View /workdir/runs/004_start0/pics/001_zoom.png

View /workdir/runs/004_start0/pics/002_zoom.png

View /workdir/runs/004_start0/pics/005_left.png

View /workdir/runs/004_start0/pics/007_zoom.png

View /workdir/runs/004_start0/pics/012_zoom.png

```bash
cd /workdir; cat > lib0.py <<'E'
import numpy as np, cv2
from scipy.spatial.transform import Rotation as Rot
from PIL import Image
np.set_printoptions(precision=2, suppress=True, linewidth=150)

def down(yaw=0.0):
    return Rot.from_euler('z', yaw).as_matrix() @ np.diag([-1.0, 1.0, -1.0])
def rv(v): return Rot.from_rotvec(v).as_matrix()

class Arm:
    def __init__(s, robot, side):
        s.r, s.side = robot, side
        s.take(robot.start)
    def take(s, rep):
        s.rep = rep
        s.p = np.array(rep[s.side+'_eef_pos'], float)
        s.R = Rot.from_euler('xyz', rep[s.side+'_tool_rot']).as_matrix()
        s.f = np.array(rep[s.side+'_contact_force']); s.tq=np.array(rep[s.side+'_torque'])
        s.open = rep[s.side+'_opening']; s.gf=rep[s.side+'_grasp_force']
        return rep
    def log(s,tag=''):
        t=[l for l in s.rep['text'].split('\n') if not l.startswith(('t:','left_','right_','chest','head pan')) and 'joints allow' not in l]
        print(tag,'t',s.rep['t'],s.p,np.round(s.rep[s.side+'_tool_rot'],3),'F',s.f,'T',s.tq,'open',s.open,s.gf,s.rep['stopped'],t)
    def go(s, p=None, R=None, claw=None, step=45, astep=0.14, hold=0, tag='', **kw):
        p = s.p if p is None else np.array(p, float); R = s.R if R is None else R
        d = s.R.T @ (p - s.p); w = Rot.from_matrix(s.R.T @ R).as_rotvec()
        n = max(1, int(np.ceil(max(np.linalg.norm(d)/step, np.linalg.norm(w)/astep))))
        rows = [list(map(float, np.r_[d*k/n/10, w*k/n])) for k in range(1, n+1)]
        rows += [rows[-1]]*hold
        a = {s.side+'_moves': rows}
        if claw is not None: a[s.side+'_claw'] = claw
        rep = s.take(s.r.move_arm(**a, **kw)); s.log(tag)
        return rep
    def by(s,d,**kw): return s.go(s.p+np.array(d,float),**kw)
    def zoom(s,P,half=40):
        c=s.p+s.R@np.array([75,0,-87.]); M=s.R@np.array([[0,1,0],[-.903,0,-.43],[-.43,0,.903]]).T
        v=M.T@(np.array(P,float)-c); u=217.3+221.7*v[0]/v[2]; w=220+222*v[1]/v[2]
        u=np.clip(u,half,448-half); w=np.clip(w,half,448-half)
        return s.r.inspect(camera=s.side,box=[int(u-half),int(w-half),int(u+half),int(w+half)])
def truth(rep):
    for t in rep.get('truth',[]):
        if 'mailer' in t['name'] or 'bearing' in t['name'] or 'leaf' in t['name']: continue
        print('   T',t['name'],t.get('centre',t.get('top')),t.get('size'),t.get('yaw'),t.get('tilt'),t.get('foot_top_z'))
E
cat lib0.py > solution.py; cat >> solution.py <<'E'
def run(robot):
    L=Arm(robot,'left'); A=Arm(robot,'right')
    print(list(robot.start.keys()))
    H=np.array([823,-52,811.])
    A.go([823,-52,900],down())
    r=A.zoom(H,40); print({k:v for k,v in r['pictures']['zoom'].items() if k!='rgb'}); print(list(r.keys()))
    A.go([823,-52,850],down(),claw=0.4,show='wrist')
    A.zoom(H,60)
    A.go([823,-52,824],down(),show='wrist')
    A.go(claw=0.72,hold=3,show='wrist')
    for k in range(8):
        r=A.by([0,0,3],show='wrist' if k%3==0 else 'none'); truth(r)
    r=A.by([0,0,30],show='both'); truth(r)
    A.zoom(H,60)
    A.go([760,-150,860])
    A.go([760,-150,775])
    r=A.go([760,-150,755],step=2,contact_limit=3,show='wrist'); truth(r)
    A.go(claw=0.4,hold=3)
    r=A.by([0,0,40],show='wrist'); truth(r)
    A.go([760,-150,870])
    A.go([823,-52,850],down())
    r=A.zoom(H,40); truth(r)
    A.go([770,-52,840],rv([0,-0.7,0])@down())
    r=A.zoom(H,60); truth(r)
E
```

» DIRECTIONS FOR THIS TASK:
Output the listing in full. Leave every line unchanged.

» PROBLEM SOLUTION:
View /workdir/runs/004_start0/pics/001_zoom.png

View /workdir/runs/004_start0/pics/002_zoom.png

View /workdir/runs/004_start0/pics/005_left.png

View /workdir/runs/004_start0/pics/007_zoom.png

View /workdir/runs/004_start0/pics/012_zoom.png

```bash
cd /workdir; cat > lib0.py <<'E'
import numpy as np, cv2
from scipy.spatial.transform import Rotation as Rot
from PIL import Image
np.set_printoptions(precision=2, suppress=True, linewidth=150)

def down(yaw=0.0):
    return Rot.from_euler('z', yaw).as_matrix() @ np.diag([-1.0, 1.0, -1.0])
def rv(v): return Rot.from_rotvec(v).as_matrix()

class Arm:
    def __init__(s, robot, side):
        s.r, s.side = robot, side
        s.take(robot.start)
    def take(s, rep):
        s.rep = rep
        s.p = np.array(rep[s.side+'_eef_pos'], float)
        s.R = Rot.from_euler('xyz', rep[s.side+'_tool_rot']).as_matrix()
        s.f = np.array(rep[s.side+'_contact_force']); s.tq=np.array(rep[s.side+'_torque'])
        s.open = rep[s.side+'_opening']; s.gf=rep[s.side+'_grasp_force']
        return rep
    def log(s,tag=''):
        t=[l for l in s.rep['text'].split('\n') if not l.startswith(('t:','left_','right_','chest','head pan')) and 'joints allow' not in l]
        print(tag,'t',s.rep['t'],s.p,np.round(s.rep[s.side+'_tool_rot'],3),'F',s.f,'T',s.tq,'open',s.open,s.gf,s.rep['stopped'],t)
    def go(s, p=None, R=None, claw=None, step=45, astep=0.14, hold=0, tag='', **kw):
        p = s.p if p is None else np.array(p, float); R = s.R if R is None else R
        d = s.R.T @ (p - s.p); w = Rot.from_matrix(s.R.T @ R).as_rotvec()
        n = max(1, int(np.ceil(max(np.linalg.norm(d)/step, np.linalg.norm(w)/astep))))
        rows = [list(map(float, np.r_[d*k/n/10, w*k/n])) for k in range(1, n+1)]
        rows += [rows[-1]]*hold
        a = {s.side+'_moves': rows}
        if claw is not None: a[s.side+'_claw'] = claw
        rep = s.take(s.r.move_arm(**a, **kw)); s.log(tag)
        return rep
    def by(s,d,**kw): return s.go(s.p+np.array(d,float),**kw)
    def zoom(s,P,half=40):
        c=s.p+s.R@np.array([75,0,-87.]); M=s.R@np.array([[0,1,0],[-.903,0,-.43],[-.43,0,.903]]).T
        v=M.T@(np.array(P,float)-c); u=217.3+221.7*v[0]/v[2]; w=220+222*v[1]/v[2]
        u=np.clip(u,half,448-half); w=np.clip(w,half,448-half)
        return s.r.inspect(camera=s.side,box=[int(u-half),int(w-half),int(u+half),int(w+half)])
def truth(rep):
    for t in rep.get('truth',[]):
        if 'mailer' in t['name'] or 'bearing' in t['name'] or 'leaf' in t['name']: continue
        print('   T',t['name'],t.get('centre',t.get('top')),t.get('size'),t.get('yaw'),t.get('tilt'),t.get('foot_top_z'))
E
cat lib0.py > solution.py; cat >> solution.py <<'E'
def run(robot):
    L=Arm(robot,'left'); A=Arm(robot,'right')
    print(list(robot.start.keys()))
    H=np.array([823,-52,811.])
    A.go([823,-52,900],down())
    r=A.zoom(H,40); print({k:v for k,v in r['pictures']['zoom'].items() if k!='rgb'}); print(list(r.keys()))
    A.go([823,-52,850],down(),claw=0.4,show='wrist')
    A.zoom(H,60)
    A.go([823,-52,824],down(),show='wrist')
    A.go(claw=0.72,hold=3,show='wrist')
    for k in range(8):
        r=A.by([0,0,3],show='wrist' if k%3==0 else 'none'); truth(r)
    r=A.by([0,0,30],show='both'); truth(r)
    A.zoom(H,60)
    A.go([760,-150,860])
    A.go([760,-150,775])
    r=A.go([760,-150,755],step=2,contact_limit=3,show='wrist'); truth(r)
    A.go(claw=0.4,hold=3)
    r=A.by([0,0,40],show='wrist'); truth(r)
    A.go([760,-150,870])
    A.go([823,-52,850],down())
    r=A.zoom(H,40); truth(r)
    A.go([770,-52,840],rv([0,-0.7,0])@down())
    r=A.zoom(H,60); truth(r)
E
```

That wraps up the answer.